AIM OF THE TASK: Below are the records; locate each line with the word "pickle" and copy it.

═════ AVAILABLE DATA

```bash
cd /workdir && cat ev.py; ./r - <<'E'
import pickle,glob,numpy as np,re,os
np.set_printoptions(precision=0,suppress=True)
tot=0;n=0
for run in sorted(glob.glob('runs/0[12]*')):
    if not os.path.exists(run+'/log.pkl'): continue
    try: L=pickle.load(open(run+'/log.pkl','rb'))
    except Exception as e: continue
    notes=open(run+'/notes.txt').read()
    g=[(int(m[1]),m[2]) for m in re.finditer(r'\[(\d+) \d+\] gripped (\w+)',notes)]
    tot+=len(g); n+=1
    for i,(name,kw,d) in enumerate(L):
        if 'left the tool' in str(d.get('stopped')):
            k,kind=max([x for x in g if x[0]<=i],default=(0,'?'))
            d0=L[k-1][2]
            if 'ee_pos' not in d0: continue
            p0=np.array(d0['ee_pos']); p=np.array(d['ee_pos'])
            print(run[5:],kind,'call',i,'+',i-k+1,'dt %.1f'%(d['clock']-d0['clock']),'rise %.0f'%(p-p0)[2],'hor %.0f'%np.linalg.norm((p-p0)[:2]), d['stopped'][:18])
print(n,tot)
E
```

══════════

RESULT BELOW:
import pickle,glob,numpy as np,re,os
    try: L=pickle.load(open(run+'/log.pkl','rb'))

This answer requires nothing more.